Patients suffering from chronic disease need to self-inject medication on a regular basis, often a painful, anxiety-ridden, time-consuming task. That is the task the 30-person development team at Cambridge, Massachusetts-based Portal Instruments is seeking to eliminate. Its needle-free device is one-sixth the diameter of a regular needle and syringe, injecting the exact dose of medication required with consistent, minimal sensation – administration is about the size of a strand of hair and goes through the skin in less than half a second.
Needle-free, self-administration of biological medicine is the focus of the clinical-stage medical device company founded in 2012. Founders of Portal Instruments include Ian Hunter, a professor of mechanical engineering at Massachusetts Institute of Technology (MIT); Patrick Anquetil, who has nearly 20 years of experience in nanotechnology with a Ph.D. in bio-instrumentation from MIT; Andrew Taberner, Ph.D. from the University of Auckland; and Cathy Hogan, Ph.D. from MIT.

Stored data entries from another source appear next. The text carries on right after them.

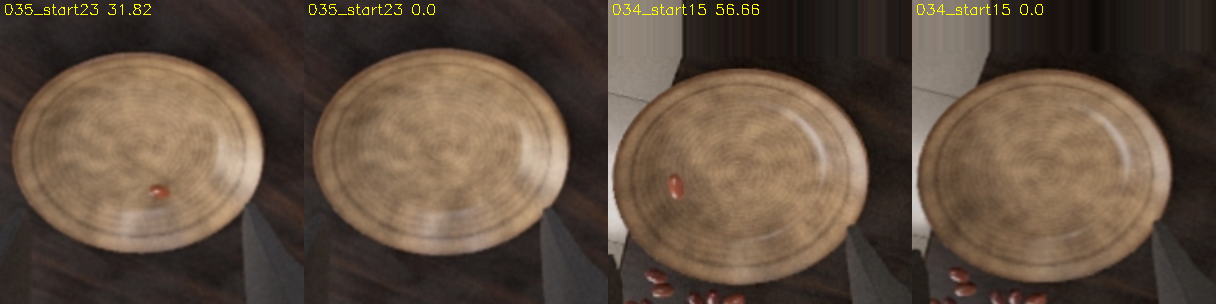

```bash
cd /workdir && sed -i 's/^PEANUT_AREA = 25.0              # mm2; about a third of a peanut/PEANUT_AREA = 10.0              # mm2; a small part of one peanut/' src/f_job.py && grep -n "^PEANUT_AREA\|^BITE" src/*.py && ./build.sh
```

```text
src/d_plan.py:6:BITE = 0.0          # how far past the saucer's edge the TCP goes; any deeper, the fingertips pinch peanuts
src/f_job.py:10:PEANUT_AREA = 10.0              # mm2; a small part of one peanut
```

Portal Instruments CEO Patrick Anquetil took time to explain more about the design and development of the Portal injection device.
Today’s Medical Developments (TMD): What need prompted the development of this injection system?
Patrick Anquetil (PA): There is an unmet need for patients suffering from chronic conditions that require regular injections to manage them. The most powerful drugs to address these conditions can only be administered with a needle and syringe, leading to tremendous patient anxiety in many, and in some cases, patients are not able to reach a successful outcome.
TMD: How long did it take to develop the injection system?
PA: The original platform was developed at Massachusetts Institute of Technology (MIT) throughout five years. Portal Instruments licensed the technology from MIT in 2014, and since then, our engineers have gone through seven generations of the device, including two clinical-grade devices. Our strategy as a company is to equip our engineers with state-of-the-art tools so they can design, build, test, and then iterate. On average, we have a new platform every six months.
TMD: What design features were considered during development?
PA: Key design considerations have been: ease of use, comfort, and giving a positive emotion about the overall therapy/treatment.
TMD: Describe the various components that go into the system.
PA: The internal components are a linear actuator, battery, and power management system – a logic controller based on an ARM [Advanced RISC (reduced instruction set pmputing) Machine] processor platform. The injection button is easy to press, and the housing is made from plastic. The cartridge is a pharma pre-filled, single-use, disposable that is easy to fill, fitting the standard format for filling on a typical aseptic fill/finish pharma line.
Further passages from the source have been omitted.